Grand Prince of Kiev
- Reign: September 1068 – April 1069
- Predecessor: Iziaslav I
- Successor: Iziaslav I

Prince of Polotsk
- Reign: 1044–1101
- Born: c. 1029 Polotsk
- Died: 24 April 1101 (aged ~72) Polotsk
- Burial: Cathedral of Holy Wisdom in Polotsk
- Issue more...: Gleb Vseslavich

Names
- Vseslav Bryachislavich
- Dynasty: Rurik
- Father: Bryachislav of Polotsk

= Vseslav of Polotsk =

Prince of Polotsk (r. 1044–1101) and Kiev (r. 1068–1069)

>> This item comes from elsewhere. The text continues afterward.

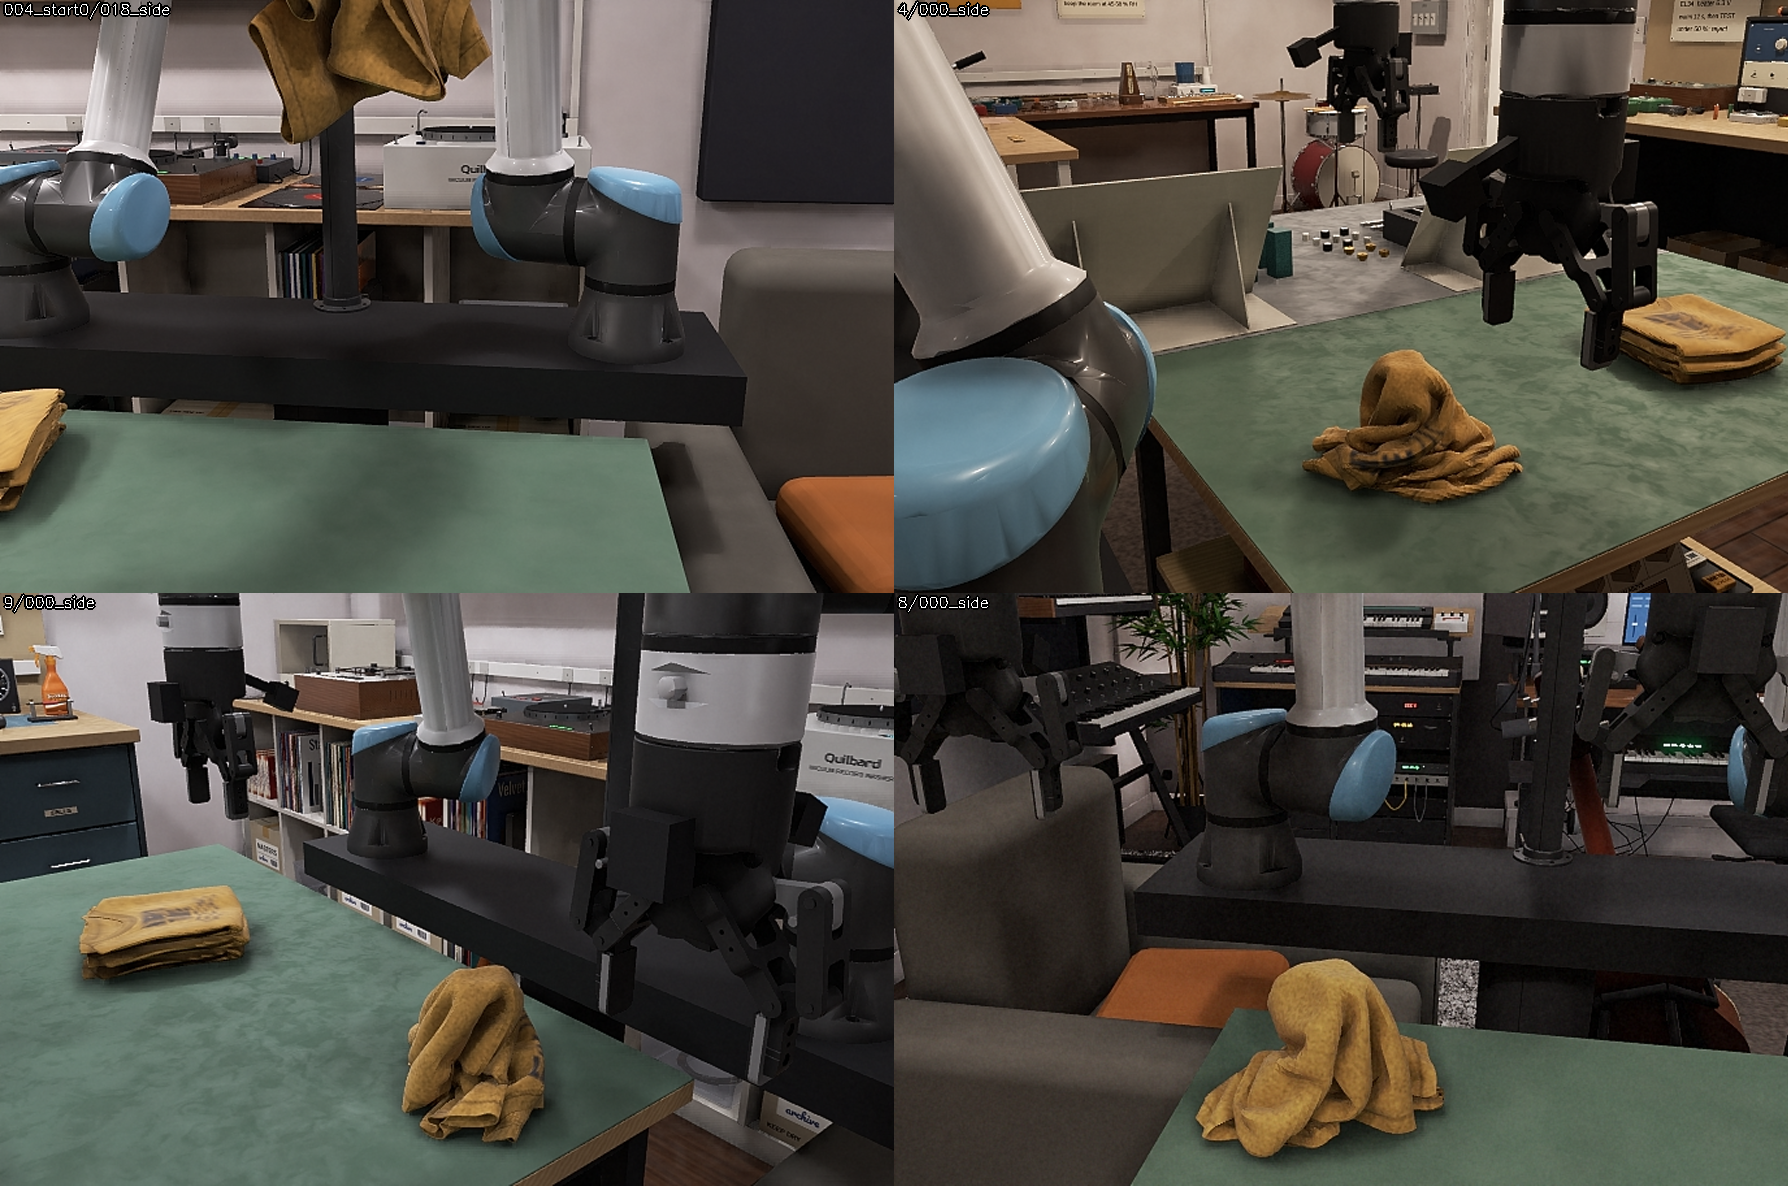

Vseslav Bryachislavich (Note: Всеслав Брячиславич; Усяслаў Брачыславіч) (c. 1029 – 24 April 1101; also known as Vseslav the Sorcerer or Vseslav the Seer) was Prince of Polotsk (1044–1101) and Grand Prince of Kiev (1068–1069). Together with Rostislav Vladimirovich and voivode Vyshata, he created a coalition against the Yaroslaviches' triumvirate. Polotsk's Cathedral of Holy Wisdom, completed in the mid-11th century, is one of the most enduring monuments from his reign and the oldest stone building in Belarus.

==Biography==
Vseslav was the son of Bryachislav Izyaslavich, Prince of Polotsk and Vitebsk, and was thus the great-grandson of Vladimir I of Kiev and Rogneda of Polotsk. He was born in c. 1029–1030 in Polotsk (with Vasilii as his baptismal name) and married around 1060.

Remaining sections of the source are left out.